Mr. Fulton is a Registered Patent Attorney and Senior Counsel with Malloy & Malloy, P.L., Board Certified in Intellectual Property Law, and rated AV Preeminent by Martindale-Hubbell. His practice includes all aspects of Intellectual Property Law with a focus on patent and trademark prosecution and related transactional matters, and patent infringement litigation. He has a Bachelor of Science in Chemical Engineering from Cleveland State University, and obtained considerable engineering experience prior to receiving his law degree, with honors, from the University of Miami School of Law. In addition to the Florida Bar, he is admitted to practice in the U.S. District Courts for the Southern District of Florida, the Middle District of Florida, and the Eastern District of Texas, and the U.S. Courts of Appeals for the Eleventh and Federal Circuits. Mr. Fulton also maintains his Registration as a Professional Engineer in the State of Florida.

Mr. Fulton is an active member of the Florida Bar, and currently serves on the Intellectual Property Law Certification Committee.

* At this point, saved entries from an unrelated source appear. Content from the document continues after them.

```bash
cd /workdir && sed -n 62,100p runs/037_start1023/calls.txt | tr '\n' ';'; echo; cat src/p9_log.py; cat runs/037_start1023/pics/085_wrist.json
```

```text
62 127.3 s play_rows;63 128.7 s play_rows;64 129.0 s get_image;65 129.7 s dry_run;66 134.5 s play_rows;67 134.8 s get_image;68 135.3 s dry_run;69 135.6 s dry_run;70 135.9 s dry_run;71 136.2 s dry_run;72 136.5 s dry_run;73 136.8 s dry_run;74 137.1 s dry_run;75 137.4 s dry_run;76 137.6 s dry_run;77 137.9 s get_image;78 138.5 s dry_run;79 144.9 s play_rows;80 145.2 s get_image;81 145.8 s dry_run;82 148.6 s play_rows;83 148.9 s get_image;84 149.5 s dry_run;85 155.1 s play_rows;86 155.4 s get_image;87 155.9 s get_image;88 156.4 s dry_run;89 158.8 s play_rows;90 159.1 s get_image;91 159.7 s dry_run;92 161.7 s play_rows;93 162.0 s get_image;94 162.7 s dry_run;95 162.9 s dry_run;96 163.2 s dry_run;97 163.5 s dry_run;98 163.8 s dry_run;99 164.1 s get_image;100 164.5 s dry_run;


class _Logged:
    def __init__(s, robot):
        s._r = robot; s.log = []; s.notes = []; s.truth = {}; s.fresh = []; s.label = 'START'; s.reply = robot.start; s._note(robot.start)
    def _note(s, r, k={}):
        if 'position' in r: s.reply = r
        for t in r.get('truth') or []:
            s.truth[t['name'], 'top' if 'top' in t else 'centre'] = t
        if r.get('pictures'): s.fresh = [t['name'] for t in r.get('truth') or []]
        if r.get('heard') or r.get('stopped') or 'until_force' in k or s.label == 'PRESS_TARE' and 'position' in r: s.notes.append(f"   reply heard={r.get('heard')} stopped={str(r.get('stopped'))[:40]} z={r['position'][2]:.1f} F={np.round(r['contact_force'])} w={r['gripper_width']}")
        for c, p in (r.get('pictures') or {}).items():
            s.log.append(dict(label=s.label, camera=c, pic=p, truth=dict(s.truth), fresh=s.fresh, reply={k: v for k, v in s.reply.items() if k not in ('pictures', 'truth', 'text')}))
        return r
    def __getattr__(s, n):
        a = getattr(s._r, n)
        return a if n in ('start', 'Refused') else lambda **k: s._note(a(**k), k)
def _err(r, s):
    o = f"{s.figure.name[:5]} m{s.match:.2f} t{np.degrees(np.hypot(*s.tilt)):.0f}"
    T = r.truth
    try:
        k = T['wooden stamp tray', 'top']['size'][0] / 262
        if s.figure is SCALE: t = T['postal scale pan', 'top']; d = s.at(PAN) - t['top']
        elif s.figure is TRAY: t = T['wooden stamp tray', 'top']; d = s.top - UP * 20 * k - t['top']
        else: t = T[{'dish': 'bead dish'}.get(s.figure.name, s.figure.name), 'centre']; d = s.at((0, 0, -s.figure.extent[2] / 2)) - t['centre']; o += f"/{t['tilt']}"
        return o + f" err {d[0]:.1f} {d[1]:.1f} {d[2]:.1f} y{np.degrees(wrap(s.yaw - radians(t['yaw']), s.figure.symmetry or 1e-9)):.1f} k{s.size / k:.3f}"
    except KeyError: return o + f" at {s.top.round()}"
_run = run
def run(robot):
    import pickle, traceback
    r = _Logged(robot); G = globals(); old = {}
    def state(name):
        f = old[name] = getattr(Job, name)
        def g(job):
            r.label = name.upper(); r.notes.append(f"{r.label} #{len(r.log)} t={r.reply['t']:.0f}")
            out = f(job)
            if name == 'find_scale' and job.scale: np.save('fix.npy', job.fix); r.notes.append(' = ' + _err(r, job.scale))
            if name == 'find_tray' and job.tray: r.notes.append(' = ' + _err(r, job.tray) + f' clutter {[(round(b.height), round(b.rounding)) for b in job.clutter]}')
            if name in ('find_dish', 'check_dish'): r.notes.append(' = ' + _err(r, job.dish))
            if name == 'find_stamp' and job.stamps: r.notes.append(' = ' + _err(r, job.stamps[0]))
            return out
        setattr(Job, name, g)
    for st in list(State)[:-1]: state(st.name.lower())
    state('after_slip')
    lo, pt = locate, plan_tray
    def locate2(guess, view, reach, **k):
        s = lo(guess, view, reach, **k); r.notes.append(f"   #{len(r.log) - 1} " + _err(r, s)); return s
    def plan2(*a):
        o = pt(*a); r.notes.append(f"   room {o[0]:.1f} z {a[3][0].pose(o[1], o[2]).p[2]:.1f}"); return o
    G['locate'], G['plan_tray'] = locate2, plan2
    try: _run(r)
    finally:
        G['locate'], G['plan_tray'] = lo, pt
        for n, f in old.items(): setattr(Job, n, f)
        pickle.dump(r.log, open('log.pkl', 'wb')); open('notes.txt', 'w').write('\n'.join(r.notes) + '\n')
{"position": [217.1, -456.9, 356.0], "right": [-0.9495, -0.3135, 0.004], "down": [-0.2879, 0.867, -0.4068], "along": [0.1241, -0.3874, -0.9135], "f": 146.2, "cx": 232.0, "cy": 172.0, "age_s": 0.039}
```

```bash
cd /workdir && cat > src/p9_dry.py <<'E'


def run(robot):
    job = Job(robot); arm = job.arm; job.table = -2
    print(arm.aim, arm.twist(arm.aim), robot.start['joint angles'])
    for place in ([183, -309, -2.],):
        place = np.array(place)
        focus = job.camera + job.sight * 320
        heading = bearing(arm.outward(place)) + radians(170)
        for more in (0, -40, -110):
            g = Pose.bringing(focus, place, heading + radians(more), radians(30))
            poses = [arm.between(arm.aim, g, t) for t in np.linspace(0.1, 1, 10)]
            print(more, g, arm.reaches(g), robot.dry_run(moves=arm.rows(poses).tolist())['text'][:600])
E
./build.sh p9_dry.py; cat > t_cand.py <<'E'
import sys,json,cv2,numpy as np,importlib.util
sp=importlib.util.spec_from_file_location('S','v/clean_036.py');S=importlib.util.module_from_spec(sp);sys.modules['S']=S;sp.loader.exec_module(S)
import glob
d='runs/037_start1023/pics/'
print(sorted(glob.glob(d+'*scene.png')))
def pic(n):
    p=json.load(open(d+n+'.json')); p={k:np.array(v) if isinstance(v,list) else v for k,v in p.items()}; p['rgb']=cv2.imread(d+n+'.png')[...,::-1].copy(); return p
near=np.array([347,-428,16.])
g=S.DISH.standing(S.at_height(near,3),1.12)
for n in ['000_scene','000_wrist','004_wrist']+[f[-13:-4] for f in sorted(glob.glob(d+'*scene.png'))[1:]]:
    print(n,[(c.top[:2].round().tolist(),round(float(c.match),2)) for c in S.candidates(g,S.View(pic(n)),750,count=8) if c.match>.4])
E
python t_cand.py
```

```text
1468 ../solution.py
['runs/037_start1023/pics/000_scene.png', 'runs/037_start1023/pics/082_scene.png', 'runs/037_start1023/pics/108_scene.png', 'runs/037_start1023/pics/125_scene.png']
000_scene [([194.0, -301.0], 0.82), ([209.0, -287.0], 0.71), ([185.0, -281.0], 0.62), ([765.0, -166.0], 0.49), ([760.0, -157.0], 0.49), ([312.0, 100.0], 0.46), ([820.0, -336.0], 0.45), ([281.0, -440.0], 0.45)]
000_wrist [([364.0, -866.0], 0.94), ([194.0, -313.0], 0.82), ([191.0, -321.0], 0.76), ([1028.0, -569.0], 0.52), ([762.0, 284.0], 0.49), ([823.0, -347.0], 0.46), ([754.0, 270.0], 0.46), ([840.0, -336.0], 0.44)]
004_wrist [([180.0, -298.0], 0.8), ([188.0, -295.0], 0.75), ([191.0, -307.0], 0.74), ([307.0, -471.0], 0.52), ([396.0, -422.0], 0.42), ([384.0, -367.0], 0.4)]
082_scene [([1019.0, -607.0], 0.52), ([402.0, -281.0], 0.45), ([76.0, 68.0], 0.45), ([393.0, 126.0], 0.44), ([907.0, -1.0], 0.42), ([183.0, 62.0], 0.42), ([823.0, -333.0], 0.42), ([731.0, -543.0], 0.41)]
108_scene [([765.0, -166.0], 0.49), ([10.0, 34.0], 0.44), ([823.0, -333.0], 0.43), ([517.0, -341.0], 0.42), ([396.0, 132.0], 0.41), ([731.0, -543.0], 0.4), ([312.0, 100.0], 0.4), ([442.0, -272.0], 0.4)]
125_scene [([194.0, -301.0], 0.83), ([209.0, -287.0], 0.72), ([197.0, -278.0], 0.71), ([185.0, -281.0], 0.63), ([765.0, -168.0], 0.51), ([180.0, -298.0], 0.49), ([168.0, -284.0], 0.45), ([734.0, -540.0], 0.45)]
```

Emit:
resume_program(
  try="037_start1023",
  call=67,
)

He is also a member of the Federal Bar and Dade County Bar Associations, and provide Pro Bono services through the DCBA’s Small Claims Clinic and Venture Law Project initiatives. He has served as an Officer and Director of the Inventors Society of South Florida, and regularly provides complimentary “Office Hour” consultations to participants at Venture Café Miami. He has also had the honor to serve as President of his Rotary Club, the Rotary Club of Miami Brickell.